Monthly Archives: August 2013

Hagiography Society: Leeds Medieval Congress 2014, Sponsored Sessions – Call For Papers

The Hagiography Society seeks either individual papers or full session proposals for sponsored sessions at the International Medieval Congress 2014 in Leeds (7-10 July). Although all proposals relating to saints and hagiography will be considered, those which respond to the congress theme of ‘Empire’ or to the suggested sessions below are particularly welcomed.

Shifting Practices, Priorities, and Perceptions: The Changing Nature of Medieval Saints’ Cults.

 Whether considered from the standpoint of a single cult centre, or a saint with a following spread over a wide geographic area, the practices, motivations, and audiences of saints’ cults often changed over time. Papers in this panel might explore this issue through a variety of lenses: using available documentation of cult practice and promotion, iconographic changes seen in the representation of saints over time, alterations made to shrines and buildings, developments in the hagiographical tradition as witnessed by surviving copies of vitae, or other approaches. Interdisciplinary work is welcomed.

Local Heroes: New Approaches to the Study of Minor Saints and their Cults. 

This session is intended to provide an arena for scholars currently working on lesser-known saints and cults for which only fleeting textual, visual and/or material evidence remains. Proposed papers should engage with some of the following questions: What avenues of investigation are open to researchers in this area? How have new methodologies changed the field? How significant were these cults to the communities who venerated them? What factors prevented these saints from achieving wider prominence? And what insights do such micro-studies add to our broader understanding of medieval devotional practices?

Individual papers should be 20 minutes in length while full session proposals must consist of three papers.

Please e-mail abstract proposals of between 250-300 words per paper to H.Birkett@exeter.ac.uk by Friday 13 September.

If regular mail is preferred, hard copies should be sent to:

Dr Helen Birkett
History
Amory Building, Rennes Drive
EX4 4RJ, UK. 

Please ensure that postal applications arrive before the deadline.

For more information about the International Medieval Congress see: http://www.leeds.ac.uk/ims/imc/imc2014_call.html

ARC Centre for the History of Emotions: Early Career Rsearcher Visitng Program – Call For Applications

As part of its international research collaboration, the ARC Centre for the History of Emotions will fund excellent international Early Career Researchers in the field to visit one or more of the Australian nodes for a period of two months, to work with members of the Centre on a research program of their choice.

Since the object of the Early Career International Research Fellowships is primarily to promote collaborative research, the Fellows will not be required to undertake any undergraduate teaching, but will be required to deliver at least one paper or lecture.

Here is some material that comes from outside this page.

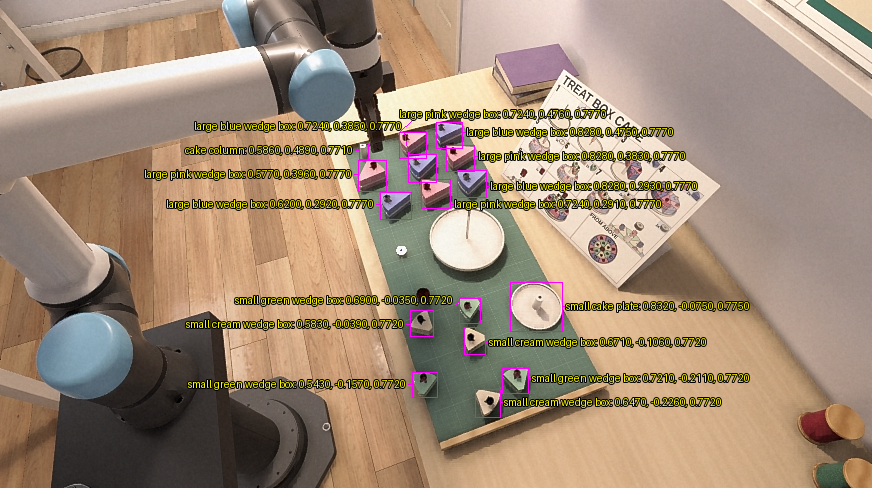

The Fellow will be provided with a return airfare from their home to Australia, accommodation and a daily living allowance for their stay in Australia, and travel between Australian nodes of the Centre.

The call is open for Early Career International Research Fellowships to be undertaken during the period 1 January 2014 to 31 December 2015.

Eligibility:

  • Hold a doctorate in a relevant field of study, gained in the period 2005-2013.
  • Are based at a university outside Australia (note: this includes Australian citizens currently working at universities outside Australia).

Please refer to the following website for full details and how to apply: http://www.historyofemotions.org.au/get-involved/early-career-researchers.aspx

The closing date for applications is Friday 30 August 2013.

University of Melbourne: McKenzie Postdoctoral Fellowship Scheme – Call For Applications

The McKenzie Postdoctoral Fellowship Scheme has been established to attract outstanding recent doctoral graduates to the University of Melbourne in areas of research priority for the university and its faculties, and in particular to recruit new researchers who have the potential to build and lead cross-disciplinary collaborative research activities inside and across faculties. The University offers a leading and lively research environment that is internationally engaged, public-spirited, and with many outstanding areas of research strength.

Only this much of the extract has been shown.